Editor’s notes: This is the first in what we hope will be a series of environment-related articles that are co-sponsored by two community organizations — the Beavercreek Environmental Advisory Committee and the Beaver Creek Wetlands Association. John Koerner of the BEAC, and Anna Kamnyev of the BCWA work with their respective organizations to ensure the quality of the information contained in the articles. We will strive to choose topics pertinent to almost everyone, including subjects like recycling, the wetlands, wildlife, air & water quality and other vital natural resources. Thank you — for reading this article, and for considering its potential future impacts on all of us.
An estimated 5 to 14 million tons of plastic garbage go into the oceans every year, and plastics make up about 73 percent of all beach litter worldwide. There are floating islands of plastic waste in all of the world’s oceans, and in the Caribbean Sea. Fish and other aquatic animals eat/swallow the plastics, and some even get strangled by it. Much of the plastic garbage comes from Asian countries (China and Japan), but every country — including the US — adds to that.

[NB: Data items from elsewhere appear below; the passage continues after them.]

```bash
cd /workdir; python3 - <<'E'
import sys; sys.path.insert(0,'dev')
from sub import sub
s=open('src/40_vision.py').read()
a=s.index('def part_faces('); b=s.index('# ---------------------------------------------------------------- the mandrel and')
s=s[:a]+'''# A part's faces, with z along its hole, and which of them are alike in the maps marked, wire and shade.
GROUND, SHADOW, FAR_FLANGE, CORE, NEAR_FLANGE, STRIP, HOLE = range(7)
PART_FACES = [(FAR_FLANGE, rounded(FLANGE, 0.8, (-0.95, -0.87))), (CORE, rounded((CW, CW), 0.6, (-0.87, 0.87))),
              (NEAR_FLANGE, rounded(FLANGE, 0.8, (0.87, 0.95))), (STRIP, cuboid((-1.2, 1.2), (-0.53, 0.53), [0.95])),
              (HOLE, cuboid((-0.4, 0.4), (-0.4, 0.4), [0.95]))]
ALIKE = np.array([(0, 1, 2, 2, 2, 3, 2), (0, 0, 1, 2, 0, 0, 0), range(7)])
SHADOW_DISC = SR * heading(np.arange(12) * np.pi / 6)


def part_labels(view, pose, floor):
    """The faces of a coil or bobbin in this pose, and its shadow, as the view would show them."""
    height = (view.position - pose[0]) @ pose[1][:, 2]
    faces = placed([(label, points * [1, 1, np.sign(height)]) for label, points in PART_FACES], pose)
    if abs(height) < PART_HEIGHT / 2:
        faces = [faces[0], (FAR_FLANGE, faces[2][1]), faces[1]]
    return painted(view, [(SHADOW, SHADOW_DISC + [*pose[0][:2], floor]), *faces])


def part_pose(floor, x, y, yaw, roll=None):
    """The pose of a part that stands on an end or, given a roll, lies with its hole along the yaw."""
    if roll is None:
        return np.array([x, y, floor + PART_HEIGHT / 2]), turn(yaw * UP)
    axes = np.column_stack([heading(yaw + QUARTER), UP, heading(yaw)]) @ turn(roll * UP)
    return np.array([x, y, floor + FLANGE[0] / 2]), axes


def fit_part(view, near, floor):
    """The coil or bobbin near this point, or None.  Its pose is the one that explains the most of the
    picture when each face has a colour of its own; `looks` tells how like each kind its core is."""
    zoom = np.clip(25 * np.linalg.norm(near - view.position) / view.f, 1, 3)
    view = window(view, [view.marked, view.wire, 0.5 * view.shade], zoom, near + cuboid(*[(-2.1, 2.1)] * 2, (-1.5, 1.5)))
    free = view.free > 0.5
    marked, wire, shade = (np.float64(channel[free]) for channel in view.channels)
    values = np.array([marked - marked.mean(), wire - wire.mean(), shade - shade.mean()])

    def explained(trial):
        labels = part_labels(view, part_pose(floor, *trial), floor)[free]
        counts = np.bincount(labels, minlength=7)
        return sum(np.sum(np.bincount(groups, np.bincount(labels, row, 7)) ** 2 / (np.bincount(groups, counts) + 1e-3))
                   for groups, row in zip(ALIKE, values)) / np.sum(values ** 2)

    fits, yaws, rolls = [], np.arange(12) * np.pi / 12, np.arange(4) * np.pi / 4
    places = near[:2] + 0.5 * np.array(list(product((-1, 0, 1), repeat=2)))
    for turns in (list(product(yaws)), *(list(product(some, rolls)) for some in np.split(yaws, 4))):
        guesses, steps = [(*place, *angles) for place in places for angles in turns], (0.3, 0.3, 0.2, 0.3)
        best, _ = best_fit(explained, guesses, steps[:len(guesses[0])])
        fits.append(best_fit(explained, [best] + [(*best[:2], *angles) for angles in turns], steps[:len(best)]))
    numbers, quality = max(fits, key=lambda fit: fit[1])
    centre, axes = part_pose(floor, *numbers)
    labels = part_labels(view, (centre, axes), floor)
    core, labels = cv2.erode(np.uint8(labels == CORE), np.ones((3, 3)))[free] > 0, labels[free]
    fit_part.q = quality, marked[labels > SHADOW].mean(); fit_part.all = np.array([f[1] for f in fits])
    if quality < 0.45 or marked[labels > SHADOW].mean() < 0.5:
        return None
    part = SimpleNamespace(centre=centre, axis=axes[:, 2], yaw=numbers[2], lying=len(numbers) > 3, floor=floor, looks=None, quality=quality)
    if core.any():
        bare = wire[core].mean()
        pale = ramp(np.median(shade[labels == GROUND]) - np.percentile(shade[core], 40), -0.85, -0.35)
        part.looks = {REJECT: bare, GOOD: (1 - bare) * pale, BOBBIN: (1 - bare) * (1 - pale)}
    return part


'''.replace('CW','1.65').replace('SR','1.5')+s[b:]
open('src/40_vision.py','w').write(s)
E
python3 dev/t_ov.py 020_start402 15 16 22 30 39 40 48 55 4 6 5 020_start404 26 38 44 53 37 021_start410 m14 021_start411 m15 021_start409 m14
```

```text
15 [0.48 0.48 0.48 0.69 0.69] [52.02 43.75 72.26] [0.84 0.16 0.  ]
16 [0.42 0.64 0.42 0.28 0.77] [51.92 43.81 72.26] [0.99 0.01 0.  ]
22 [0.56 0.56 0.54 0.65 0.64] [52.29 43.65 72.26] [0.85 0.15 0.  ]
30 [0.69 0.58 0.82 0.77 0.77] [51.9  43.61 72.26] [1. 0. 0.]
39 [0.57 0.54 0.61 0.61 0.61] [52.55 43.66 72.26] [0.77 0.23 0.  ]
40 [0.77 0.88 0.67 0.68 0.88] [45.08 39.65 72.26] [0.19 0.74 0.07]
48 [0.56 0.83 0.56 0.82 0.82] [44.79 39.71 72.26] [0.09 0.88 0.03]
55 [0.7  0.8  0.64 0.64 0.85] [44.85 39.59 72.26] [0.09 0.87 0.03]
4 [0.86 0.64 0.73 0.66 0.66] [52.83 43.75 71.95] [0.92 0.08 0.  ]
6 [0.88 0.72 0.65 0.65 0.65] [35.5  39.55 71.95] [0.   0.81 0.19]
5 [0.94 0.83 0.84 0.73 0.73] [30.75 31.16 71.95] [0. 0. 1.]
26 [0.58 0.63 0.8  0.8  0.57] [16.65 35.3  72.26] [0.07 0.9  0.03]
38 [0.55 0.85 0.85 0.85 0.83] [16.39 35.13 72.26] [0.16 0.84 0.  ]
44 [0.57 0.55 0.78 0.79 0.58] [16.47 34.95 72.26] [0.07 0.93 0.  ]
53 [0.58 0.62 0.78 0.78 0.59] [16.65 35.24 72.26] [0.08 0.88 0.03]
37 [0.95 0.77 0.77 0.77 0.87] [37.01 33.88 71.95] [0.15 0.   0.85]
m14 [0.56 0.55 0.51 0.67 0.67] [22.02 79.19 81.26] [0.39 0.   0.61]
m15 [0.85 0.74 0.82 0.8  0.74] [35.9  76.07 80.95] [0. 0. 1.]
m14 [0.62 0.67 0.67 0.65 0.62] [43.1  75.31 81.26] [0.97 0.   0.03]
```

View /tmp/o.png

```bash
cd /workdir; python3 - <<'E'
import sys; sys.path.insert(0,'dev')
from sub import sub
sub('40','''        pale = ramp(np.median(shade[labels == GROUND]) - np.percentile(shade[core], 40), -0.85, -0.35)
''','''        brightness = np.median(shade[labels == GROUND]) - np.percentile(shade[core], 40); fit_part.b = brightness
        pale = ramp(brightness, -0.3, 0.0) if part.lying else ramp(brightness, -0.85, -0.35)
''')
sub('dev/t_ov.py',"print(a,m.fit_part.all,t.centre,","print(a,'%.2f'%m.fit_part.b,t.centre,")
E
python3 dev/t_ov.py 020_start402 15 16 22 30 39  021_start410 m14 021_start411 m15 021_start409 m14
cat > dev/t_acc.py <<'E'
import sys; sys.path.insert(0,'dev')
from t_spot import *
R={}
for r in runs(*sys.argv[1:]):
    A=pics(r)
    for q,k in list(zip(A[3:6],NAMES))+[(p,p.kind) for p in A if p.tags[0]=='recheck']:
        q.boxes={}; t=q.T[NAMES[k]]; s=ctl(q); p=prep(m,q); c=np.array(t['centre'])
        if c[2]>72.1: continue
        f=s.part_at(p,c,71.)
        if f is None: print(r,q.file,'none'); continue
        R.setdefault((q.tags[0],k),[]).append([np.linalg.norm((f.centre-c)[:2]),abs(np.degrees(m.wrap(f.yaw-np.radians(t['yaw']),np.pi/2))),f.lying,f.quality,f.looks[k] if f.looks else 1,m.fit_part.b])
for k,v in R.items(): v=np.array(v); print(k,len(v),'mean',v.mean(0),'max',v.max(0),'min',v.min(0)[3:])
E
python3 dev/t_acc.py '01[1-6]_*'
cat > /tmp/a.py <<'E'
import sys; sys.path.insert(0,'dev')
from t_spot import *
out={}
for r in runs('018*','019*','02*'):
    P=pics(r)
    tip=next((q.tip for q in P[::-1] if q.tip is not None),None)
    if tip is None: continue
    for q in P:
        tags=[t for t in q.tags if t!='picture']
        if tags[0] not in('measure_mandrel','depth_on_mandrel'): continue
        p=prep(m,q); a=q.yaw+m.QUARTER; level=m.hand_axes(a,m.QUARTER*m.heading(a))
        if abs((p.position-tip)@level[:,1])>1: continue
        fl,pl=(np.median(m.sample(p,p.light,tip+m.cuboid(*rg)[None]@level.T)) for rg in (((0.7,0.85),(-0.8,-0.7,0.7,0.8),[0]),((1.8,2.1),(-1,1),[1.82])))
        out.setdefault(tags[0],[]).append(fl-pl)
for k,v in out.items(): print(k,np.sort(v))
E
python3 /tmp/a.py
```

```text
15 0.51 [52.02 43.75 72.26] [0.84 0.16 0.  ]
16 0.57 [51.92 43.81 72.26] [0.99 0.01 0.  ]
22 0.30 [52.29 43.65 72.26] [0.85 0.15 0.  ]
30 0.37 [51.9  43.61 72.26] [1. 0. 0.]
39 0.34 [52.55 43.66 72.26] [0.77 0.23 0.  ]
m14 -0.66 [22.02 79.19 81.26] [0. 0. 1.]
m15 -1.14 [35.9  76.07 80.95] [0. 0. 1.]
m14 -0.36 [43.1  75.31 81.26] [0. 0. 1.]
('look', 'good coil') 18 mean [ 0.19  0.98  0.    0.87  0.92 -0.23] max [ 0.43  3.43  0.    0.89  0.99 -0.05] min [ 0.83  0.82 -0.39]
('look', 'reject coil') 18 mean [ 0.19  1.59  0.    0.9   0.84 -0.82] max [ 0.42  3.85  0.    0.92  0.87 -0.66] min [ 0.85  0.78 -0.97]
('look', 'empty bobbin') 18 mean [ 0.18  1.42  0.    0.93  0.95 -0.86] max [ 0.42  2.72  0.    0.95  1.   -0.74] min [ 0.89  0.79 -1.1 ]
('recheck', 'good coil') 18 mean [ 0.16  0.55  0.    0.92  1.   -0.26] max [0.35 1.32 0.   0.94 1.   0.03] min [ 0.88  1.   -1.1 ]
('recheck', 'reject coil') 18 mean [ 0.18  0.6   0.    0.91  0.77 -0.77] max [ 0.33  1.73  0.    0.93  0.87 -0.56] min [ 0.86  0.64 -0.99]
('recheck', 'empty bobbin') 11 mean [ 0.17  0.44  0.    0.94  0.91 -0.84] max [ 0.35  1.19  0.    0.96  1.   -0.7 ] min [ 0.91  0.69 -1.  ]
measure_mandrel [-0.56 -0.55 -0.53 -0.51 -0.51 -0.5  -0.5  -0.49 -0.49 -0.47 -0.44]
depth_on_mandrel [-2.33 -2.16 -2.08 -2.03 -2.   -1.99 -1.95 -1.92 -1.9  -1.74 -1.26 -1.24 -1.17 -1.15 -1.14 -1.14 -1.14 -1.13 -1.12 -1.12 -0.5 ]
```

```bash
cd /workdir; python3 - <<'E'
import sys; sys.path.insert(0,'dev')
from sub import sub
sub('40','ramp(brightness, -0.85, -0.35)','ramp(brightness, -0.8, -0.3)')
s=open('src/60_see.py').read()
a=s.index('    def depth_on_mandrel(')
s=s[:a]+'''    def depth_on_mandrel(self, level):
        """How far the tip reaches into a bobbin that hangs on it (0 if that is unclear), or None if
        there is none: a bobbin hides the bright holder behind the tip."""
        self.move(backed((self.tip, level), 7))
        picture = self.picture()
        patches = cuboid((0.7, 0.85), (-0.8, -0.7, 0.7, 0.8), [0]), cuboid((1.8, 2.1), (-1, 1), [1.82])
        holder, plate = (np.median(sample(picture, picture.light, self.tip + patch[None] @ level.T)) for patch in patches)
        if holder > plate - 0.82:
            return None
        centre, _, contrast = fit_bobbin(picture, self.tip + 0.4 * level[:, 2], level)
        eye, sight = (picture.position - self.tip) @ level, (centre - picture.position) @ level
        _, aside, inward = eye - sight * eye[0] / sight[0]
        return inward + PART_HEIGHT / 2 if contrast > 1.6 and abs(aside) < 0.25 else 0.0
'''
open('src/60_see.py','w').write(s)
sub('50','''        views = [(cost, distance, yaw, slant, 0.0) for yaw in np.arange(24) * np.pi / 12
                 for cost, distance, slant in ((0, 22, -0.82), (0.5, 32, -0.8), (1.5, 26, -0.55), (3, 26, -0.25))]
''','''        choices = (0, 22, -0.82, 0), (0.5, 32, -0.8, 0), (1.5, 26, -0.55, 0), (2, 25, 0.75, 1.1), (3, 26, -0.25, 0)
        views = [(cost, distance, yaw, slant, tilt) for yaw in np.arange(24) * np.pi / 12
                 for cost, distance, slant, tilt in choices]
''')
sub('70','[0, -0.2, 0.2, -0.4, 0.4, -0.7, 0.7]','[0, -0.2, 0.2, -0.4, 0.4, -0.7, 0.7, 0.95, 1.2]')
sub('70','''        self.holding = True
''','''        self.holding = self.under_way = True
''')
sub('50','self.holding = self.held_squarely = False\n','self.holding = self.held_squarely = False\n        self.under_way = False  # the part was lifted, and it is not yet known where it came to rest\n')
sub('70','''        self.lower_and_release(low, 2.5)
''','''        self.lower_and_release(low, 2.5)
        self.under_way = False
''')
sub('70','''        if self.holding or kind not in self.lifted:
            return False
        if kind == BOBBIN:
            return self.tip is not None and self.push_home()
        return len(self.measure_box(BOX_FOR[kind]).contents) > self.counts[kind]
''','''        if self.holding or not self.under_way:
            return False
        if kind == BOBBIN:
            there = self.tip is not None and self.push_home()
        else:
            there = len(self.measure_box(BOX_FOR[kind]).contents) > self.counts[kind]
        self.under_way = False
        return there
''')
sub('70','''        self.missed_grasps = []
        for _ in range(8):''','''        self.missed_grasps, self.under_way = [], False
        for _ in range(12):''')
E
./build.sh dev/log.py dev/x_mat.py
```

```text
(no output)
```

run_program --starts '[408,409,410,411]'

We see similar issues right here in Beavercreek. Whenever we have a big storm, large quantities of plastic and styrofoam trash items wash down Little Beaver Creek from just west of us, and they pool in calmer sections of the creek including near the Fairfield Road Bridge. We have seen how the trash items are already in the physical/chemical process of breaking down into hundreds and thousands of tiny pieces — due to the combination of water action, sunlight, lawn mowers, and even vehicles crushing them in our streets.
There is an outstanding (and much more detailed) feature article on the plastics issue, written by Laura Parker, on pages 40-91 of the June 2018 issue of National Geographic Magazine. It was the main source for key information in this article, and is well worth reading if you want to learn more about the current magnitude and scope of the global plastic waste problem.
Even if you do not get the chance to read that National Geographic article, there are some things that each of us can do to help reduce the plastic/styrofoam waste problem — both right here in our city, and worldwide:
1. Reduce our usage of plastic bags, plastic straws, plastic drink cups, styrofoam coffee cups, and styrofoam/plastic “take home our leftovers from the restaurant” containers. (If you do not really need a bag when you buy something in a store, tell the cashier “no bag is necessary.” At restaurants, tell the waiter/waitress “I can drink without a straw.” Encourage companies you do business with to use paper or cloth or other non-plastic items, instead of plastics/styrofoam, whenever possible.)
2. When you need to buy products packaged in plastic containers, try to buy products (including food) packaged in containers marked with “1” and “2” (triangular) recycling symbols. Items marked with a “1” or a “2” recycling symbol are “easy” for manufacturers to recycle — easier than the other five plastics numbers (“4” and “5” are termed “manageable”, “6” is “difficult”, and “3” and “7” are “very difficult” to recycle.)
3. Obtain and use some sort of a reusable water bottle (and/or a reusable coffee cup), rather than buying new “pre-filled” water bottles every time you drink a bottle of water (or getting a new “throw-away” styrofoam coffee cup each time you visit the local coffee shop.)
4. Recycle whatever plastics you can. And try not to let your plastic recycling items “blow around” in the wind/windstorms — weigh them (and your recyclable paper items) down with heavier items inside your recycling bins (a lot of items initially placed in bins end up “escaping” from the bins, and disintegrating into little pieces in roadside ditches, streams, and storm sewers all over Beavercreek.) Right now in the US we recycle only about 9% of our plastics. Globally the recycling rate is about twice that. China and European countries recycle approximately three times as much plastic as America does.
5. Try to throw away all plastic garbage/litter in garbage cans, and dispose of cigarette butts (including their integral plastic cigarette filters) in cigarette disposal “devices” — ones that are designed for safe cigarette butt disposal.
6. When you go out for a walk or jog around your neighborhood, take two small bags along with you on the walk/jog (one for the recyclable items you find along the route, and one for the trash items you find.)
7. Try not to run over plastic and styrofoam (and metal cans) items with your lawn mower (and also please mention that to commercial contractors — if you hire them to mow and trim your lawn for you), or even with your car/vehicle. That starts the process of breaking plastics and styrofoam into smaller and smaller pieces of trash — that are more difficult to pick up and throw away before they become tiny “micro” plastic fragments. The metal can fragments/shards can be dangerous too.
Ed Bogden represents the BEAC and BCWA with his monthly columns.